The present invention relates to building structures and, more particularly, to diaphragms for resisting deformation due to horizontal shear loads.

In the field of building construction, diaphragms are elements in the horizontal plane disposed at the floor and roof levels which provide vertical support and resist horizontal shear loads. The types of horizontal shear loads of concern are shear loads primarily caused by earthquakes and/or high winds. Typically, variously configured metal decks or diaphragms have replaced earlier structural systems incorporating horizontal cross-bracing.

The shear resistance offered by diaphragms are dependent on a plurality of variables such as thickness of the deck, span of the deck and the type of connection intermediate the diaphragm supporting frame. Another factor to be considered is that of the stiffness of the diaphragm since a stiff diaphragm will reduce or limit the deflection of the building walls. Additionally, a stiff diaphragm will allow a larger sized diaphragm as its ultimate size is a function of the diaphragm deflection.

Recently, the International Conference of Building Officials, a body which has established the minimum earthquake and/or wind loads that buildings must be designed to resist, has increased the required earthquake induced load resistance capability by forty percent. Or, stated another way, in order for diaphragms to meet the increased standards published for use by architects and engineers, a diaphragm must be able to resist an additional forty percent load over previous requirements. To meet these higher standards, extensive investigations have been conducted to determine the points of failure resulting from shear loads. By destructive testing, it has been learned that presently used fluted decks, or variations thereof, tend to buckle and deform with little translation of the shear loads to horizontal shear load resisting members.

Various structures have been developed in an attempt to create diaphragms which can resist high shear loads and which are stiff. A representative type of such structure is described and illustrated in U.S. Pat. No. 3,759,006. Herein, an open bay network diaphragm is developed from a plurality of longitudinally oriented frame members, each having a closed trapezoidal cross-section. Segmented transversely oriented trapezoidal members extend intermediate adjacent longitudinally oriented frame members. Means are disposed about the periphery of the diaphragm to create a modular-like unit for attachment to a skeletal building framework. Each of the diaphragms is relatively stiff and able to absorb shear loads; however, each diaphragm is not rigidly attached to the supporting framework. Instead, each diaphragm rests upon insulating wedges. Accordingly, little if any translation of shear loads from the diaphragm to the skeletal framework occurs. The following U.S. Patents illustrate other types of structures useable as decks or diaphragms for buildings, Nos.: 583,685; 2,194,113; 2,485,165; 2,804,953; 3,483,663; 3,656,270; 3,973,366; 3,724,078; 3,956,864; and 3,995,403.

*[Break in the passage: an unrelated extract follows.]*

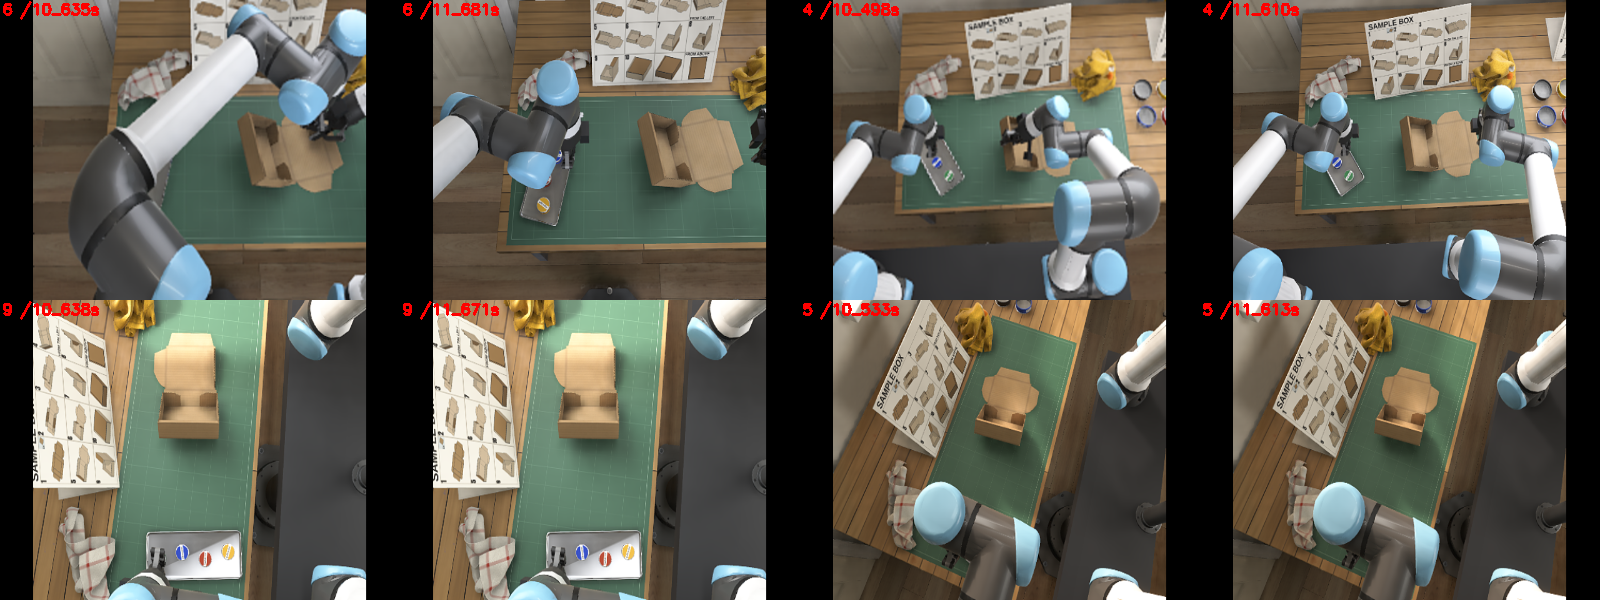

U.S. Pat. No. 2,992,711 is directed to structure for reinforcing the junction between a corrugated panel and a structural member in lightweight aircraft components. In essence, the structure contemplates the use of an external band of corrugated skin mating with the edge of the panel and a plurality of fingers of non-uniform length extend into the bottom opening corrugations, which fingers are physically locked in place with a bottom sheet extending along the bottom corrugations, the bottoms of the fingers and the bottom of the bar; a joggled member secures the top of the bar to the top of the skin. Spot welds are described as securing the elements to one another rather than ordinary surface welds. Since the structure is practical only for corrugations of 3/8" or less and material thicknesses of 0.002" to 0.016", it has no utility for building structures.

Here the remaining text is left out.